3. Diante do conjunto probatório, laudo pericial deve ser afastado para ser reconhecida a
incapacidade total e temporária da parte autora até ser submetida à cirurgia e obtenha o aparelho
auditivo.
4. Prazo de cessação fixado em 12 meses, garantido à parte autora o direito de solicitar a
prorrogação do benefício no prazo de 15 dias antes da cessação.

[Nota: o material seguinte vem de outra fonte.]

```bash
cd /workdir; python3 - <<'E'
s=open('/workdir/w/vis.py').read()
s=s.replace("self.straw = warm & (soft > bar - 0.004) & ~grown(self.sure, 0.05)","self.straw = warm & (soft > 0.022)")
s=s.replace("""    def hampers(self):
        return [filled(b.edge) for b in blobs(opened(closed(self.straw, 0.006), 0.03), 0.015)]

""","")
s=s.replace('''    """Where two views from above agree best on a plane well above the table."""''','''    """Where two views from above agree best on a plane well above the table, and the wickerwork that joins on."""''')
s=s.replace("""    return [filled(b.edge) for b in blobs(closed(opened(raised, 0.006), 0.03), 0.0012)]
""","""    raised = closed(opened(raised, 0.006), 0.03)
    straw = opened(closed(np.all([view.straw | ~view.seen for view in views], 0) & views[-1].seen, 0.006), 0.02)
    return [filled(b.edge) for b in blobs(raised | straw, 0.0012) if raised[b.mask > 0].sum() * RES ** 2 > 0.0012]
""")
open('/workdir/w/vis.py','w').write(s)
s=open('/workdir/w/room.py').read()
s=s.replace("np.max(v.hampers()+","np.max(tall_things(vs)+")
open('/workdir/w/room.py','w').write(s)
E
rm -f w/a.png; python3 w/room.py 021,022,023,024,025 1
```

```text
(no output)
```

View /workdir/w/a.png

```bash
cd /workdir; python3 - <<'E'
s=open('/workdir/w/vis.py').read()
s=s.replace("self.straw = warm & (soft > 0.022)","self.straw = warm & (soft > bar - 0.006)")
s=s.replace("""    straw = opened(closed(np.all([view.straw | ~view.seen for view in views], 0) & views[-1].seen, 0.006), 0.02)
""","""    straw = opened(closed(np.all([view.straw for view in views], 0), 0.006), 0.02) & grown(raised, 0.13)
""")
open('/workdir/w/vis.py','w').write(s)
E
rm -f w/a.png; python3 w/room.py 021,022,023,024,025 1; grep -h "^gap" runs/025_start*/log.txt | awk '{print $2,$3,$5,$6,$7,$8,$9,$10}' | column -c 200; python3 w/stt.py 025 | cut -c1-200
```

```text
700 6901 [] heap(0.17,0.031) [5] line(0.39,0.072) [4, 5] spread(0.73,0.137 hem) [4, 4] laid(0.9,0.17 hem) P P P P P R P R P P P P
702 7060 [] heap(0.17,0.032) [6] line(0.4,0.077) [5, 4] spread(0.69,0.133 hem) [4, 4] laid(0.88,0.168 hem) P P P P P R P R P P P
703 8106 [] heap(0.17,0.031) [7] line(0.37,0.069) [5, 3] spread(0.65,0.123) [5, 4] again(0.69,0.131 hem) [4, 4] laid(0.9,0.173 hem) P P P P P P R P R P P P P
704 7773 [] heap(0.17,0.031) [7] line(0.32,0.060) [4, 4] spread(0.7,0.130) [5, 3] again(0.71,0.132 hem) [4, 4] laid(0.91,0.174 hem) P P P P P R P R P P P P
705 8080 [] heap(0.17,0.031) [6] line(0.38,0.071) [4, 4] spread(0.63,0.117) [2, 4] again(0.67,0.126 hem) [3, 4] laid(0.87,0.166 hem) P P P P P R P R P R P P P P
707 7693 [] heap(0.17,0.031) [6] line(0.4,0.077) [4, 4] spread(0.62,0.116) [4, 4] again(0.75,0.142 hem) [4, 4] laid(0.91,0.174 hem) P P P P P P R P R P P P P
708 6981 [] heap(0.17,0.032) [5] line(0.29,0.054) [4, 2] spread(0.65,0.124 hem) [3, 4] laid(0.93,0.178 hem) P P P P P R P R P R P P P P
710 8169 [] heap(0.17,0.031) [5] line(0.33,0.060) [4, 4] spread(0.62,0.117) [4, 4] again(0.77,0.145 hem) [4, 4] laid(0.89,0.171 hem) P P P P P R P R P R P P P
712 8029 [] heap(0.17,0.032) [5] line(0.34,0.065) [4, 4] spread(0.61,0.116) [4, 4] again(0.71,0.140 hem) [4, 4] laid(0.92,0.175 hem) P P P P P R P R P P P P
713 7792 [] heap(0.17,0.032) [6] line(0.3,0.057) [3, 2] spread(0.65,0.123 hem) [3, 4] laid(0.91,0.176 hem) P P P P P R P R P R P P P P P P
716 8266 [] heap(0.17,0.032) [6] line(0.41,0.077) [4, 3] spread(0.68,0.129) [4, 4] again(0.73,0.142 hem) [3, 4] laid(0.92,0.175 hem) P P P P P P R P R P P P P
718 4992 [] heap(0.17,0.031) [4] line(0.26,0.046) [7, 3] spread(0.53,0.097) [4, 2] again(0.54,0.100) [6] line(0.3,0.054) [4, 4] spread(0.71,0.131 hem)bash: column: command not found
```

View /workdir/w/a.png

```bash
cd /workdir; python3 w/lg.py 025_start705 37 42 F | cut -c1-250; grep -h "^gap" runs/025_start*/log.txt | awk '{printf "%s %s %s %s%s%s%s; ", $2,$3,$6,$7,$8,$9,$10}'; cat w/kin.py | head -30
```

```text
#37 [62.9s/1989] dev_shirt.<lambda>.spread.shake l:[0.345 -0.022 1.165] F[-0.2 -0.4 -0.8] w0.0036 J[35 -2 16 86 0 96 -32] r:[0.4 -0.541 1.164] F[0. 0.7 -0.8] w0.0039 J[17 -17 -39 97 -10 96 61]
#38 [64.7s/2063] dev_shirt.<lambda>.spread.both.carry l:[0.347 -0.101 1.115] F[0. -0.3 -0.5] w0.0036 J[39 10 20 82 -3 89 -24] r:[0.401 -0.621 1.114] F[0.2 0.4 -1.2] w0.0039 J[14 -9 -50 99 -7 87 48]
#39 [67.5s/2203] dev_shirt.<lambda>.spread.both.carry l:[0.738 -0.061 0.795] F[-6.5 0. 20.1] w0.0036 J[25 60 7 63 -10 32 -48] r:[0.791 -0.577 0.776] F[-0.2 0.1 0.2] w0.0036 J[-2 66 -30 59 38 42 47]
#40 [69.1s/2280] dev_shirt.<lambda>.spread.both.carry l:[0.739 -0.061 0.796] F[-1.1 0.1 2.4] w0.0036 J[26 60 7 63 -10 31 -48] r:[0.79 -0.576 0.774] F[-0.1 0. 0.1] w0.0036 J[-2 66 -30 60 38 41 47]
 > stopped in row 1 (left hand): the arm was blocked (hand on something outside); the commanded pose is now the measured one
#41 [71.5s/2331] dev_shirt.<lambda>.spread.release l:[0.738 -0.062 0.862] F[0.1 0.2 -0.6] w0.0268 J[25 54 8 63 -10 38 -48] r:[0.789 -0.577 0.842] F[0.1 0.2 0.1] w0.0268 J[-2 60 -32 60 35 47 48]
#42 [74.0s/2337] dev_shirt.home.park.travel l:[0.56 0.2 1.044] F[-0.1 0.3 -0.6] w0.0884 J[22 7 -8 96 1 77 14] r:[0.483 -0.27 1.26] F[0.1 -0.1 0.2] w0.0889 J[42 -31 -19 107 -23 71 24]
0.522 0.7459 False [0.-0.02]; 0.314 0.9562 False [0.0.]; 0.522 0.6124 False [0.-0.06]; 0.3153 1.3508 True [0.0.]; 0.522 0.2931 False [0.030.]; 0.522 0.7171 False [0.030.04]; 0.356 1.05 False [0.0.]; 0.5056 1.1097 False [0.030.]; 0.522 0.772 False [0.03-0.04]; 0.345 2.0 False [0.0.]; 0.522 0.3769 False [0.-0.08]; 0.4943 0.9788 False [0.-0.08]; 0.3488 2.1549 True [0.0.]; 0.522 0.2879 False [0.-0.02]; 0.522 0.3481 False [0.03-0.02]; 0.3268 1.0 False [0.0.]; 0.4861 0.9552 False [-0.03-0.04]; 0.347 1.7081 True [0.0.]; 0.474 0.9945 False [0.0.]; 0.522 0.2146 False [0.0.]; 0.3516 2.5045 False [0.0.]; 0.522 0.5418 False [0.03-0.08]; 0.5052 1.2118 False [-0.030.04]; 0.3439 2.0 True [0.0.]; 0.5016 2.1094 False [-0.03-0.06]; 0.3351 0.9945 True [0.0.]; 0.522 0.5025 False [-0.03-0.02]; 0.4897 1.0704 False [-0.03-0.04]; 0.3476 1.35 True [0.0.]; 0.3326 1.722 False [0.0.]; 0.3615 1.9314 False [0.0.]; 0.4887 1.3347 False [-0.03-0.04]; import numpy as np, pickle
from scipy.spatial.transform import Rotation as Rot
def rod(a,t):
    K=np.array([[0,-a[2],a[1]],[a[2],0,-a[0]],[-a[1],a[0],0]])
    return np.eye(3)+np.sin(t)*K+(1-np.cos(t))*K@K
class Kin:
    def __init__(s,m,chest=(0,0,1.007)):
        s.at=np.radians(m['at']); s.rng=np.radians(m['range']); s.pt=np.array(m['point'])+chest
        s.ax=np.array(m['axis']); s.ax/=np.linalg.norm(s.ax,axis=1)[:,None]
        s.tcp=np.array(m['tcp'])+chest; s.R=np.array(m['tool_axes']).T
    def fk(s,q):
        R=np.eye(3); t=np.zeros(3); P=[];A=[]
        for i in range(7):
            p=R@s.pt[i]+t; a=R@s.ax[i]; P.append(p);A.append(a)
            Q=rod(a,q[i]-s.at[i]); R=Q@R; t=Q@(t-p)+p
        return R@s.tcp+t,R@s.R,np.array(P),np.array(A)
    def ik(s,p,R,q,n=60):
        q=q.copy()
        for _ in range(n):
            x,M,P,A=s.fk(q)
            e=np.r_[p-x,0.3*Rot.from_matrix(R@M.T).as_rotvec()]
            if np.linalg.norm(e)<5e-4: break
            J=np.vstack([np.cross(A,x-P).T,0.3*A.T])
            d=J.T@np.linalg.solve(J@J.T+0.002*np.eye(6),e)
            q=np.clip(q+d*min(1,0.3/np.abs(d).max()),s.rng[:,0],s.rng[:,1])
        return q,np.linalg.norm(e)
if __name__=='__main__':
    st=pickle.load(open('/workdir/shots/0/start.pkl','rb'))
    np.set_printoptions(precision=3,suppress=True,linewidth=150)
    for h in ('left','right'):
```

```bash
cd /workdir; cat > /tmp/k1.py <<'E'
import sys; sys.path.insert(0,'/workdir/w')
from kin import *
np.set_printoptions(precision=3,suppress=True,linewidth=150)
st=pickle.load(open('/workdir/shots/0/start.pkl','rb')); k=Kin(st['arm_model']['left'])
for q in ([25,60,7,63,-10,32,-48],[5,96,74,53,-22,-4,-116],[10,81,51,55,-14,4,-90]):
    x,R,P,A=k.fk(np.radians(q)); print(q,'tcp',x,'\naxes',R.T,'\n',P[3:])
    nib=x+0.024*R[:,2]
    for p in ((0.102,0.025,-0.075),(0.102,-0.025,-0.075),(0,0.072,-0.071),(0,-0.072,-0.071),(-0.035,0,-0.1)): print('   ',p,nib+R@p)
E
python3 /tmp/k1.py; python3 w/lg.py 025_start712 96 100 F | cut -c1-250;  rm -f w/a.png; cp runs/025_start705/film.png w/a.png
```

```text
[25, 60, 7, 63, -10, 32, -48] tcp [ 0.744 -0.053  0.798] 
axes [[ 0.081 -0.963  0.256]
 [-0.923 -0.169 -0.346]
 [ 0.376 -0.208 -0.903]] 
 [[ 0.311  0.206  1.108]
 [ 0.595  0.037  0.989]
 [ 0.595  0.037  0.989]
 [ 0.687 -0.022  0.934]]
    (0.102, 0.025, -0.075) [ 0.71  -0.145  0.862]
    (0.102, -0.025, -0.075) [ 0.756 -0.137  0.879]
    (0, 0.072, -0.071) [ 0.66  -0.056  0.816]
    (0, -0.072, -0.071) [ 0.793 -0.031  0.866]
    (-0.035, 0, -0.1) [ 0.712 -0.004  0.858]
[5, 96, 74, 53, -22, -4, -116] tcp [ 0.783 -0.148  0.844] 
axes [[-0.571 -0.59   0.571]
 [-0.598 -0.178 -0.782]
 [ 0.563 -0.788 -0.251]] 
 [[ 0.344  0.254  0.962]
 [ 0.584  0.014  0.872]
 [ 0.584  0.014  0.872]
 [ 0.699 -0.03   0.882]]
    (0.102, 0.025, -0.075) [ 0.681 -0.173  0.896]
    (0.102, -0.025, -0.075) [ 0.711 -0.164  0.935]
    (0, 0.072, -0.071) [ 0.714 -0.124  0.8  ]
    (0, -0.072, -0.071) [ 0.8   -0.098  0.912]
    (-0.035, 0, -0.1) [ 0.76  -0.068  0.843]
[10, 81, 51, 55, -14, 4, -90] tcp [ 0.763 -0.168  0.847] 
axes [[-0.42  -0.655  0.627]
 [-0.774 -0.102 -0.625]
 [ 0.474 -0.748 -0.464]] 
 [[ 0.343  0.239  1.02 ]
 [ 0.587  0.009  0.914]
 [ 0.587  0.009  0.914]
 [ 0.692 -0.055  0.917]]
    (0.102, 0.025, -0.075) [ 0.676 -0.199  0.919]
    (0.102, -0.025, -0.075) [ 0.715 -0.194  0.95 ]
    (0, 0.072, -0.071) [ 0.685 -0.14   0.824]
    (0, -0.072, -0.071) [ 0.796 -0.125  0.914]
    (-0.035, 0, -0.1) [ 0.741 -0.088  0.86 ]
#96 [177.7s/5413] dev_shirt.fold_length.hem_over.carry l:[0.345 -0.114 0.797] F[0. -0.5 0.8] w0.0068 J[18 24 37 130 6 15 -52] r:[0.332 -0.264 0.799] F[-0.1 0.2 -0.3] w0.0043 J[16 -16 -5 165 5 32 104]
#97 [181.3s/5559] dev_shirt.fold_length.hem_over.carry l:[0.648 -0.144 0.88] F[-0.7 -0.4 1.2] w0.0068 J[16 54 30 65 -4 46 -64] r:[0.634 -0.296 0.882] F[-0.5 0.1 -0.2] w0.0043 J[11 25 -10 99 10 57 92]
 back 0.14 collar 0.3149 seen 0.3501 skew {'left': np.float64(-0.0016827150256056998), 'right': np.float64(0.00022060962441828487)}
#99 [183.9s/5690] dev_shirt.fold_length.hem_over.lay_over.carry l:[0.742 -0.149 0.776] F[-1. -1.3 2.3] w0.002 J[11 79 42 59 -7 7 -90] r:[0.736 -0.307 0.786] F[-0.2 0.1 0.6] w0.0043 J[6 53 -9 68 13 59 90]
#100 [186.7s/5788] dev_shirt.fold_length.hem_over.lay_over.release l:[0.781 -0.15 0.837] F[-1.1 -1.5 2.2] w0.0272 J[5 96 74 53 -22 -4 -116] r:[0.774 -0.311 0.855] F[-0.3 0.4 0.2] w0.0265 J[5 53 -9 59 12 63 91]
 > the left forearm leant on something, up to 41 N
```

5. Recurso da parte autora que se da provimento.
Acórdao
Jurisprudência/TRF3 - Acórdãos
PODER JUDICIÁRIOTurmas Recursais dos Juizados Especiais Federais Seção Judiciária de
São Paulo
14ª Turma Recursal da Seção Judiciária de São Paulo
RECURSO INOMINADO CÍVEL (460) Nº0004029-37.2020.4.03.6317
RELATOR:40º Juiz Federal da 14ª TR SP
RECORRENTE: ANDREIA LAURENTI
Advogados do(a) RECORRENTE: GUSTAVO COTRIM DA CUNHA SILVA - SP253645-A,
DANILO TEIXEIRA DE AQUINO - SP262976-A
RECORRIDO: INSTITUTO NACIONAL DO SEGURO SOCIAL - INSS
PROCURADOR: PROCURADORIA-REGIONAL FEDERAL DA 3ª REGIÃO
OUTROS PARTICIPANTES:
PODER JUDICIÁRIOJUIZADO ESPECIAL FEDERAL DA 3ª REGIÃOTURMAS RECURSAIS
DOS JUIZADOS ESPECIAIS FEDERAIS DE SÃO PAULO
RECURSO INOMINADO CÍVEL (460) Nº0004029-37.2020.4.03.6317
RELATOR:40º Juiz Federal da 14ª TR SP
RECORRENTE: ANDREIA LAURENTI
Advogados do(a) RECORRENTE: GUSTAVO COTRIM DA CUNHA SILVA - SP253645-A,
DANILO TEIXEIRA DE AQUINO - SP262976-A
RECORRIDO: INSTITUTO NACIONAL DO SEGURO SOCIAL - INSS
PROCURADOR: PROCURADORIA-REGIONAL FEDERAL DA 3ª REGIÃO
OUTROS PARTICIPANTES:
R E L A T Ó R I O
Trata-se de recurso inominado interposto pela parte autora, ora Recorrente, em face da
sentença que julgou IMPROCEDENTE o pedido de concessão de benefício por incapacidade
(auxílio doença/auxílio por incapacidade temporária ou aposentadoria por invalidez/
aposentadoria por incapacidade permanente), tendo em vista a ausência de incapacidade para
o trabalho.
Nas razões recursais, a parte autora alega estar completamente inválida para as suas
atividades habituais, sofrendo de perda bilateral auditiva. A intensidade e a diversidade dos
sintomas apresentados pela Recorrente, fazem com que esta sinta limitações fixas e
permanentes, de modo que esta não reúne as mínimas condições de exercer suas atividades
habituais. As situações incapacitantes vêm se apresentando das mais diversas maneiras,
principalmente se considerados os parâmetros delimitadores utilizados até pouco tempo atrás.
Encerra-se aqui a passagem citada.